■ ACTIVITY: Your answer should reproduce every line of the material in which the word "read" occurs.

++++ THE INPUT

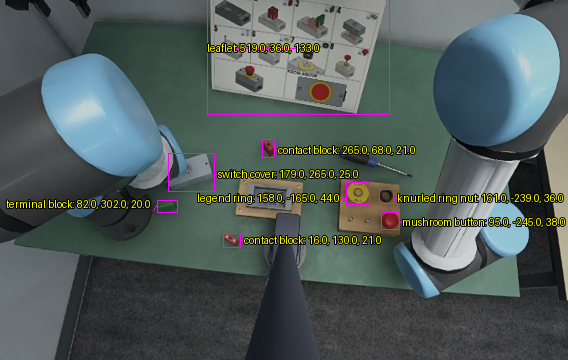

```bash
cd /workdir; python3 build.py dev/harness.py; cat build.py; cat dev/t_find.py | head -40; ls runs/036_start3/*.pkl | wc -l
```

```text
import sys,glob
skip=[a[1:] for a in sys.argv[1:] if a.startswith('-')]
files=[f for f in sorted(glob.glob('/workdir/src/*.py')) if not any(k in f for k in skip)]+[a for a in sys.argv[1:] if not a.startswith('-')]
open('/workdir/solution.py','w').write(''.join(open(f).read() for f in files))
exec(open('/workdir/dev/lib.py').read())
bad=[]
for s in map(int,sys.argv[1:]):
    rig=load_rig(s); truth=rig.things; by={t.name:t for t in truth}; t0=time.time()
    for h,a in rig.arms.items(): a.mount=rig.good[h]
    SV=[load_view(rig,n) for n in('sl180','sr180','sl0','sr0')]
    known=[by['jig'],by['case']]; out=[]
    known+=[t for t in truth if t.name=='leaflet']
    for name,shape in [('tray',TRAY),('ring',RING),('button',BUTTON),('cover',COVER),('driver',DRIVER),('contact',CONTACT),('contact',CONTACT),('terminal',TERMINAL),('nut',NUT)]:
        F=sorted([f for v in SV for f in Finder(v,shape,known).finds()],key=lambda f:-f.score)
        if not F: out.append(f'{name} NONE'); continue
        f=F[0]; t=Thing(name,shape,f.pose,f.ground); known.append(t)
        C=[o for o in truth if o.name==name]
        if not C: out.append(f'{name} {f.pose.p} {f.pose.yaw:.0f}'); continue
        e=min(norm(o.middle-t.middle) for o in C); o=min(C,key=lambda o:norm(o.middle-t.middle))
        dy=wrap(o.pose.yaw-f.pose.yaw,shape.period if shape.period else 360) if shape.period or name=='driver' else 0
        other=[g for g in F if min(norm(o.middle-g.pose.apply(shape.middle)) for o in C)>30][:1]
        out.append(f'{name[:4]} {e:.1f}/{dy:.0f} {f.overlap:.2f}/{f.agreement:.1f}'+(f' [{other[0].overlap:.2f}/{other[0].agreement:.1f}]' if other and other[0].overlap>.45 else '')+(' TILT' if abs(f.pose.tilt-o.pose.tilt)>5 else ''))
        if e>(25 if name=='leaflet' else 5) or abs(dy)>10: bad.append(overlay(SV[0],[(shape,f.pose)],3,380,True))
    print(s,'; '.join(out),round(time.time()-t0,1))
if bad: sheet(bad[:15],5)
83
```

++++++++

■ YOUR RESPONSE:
open('/workdir/solution.py','w').write(''.join(open(f).read() for f in files))
exec(open('/workdir/dev/lib.py').read())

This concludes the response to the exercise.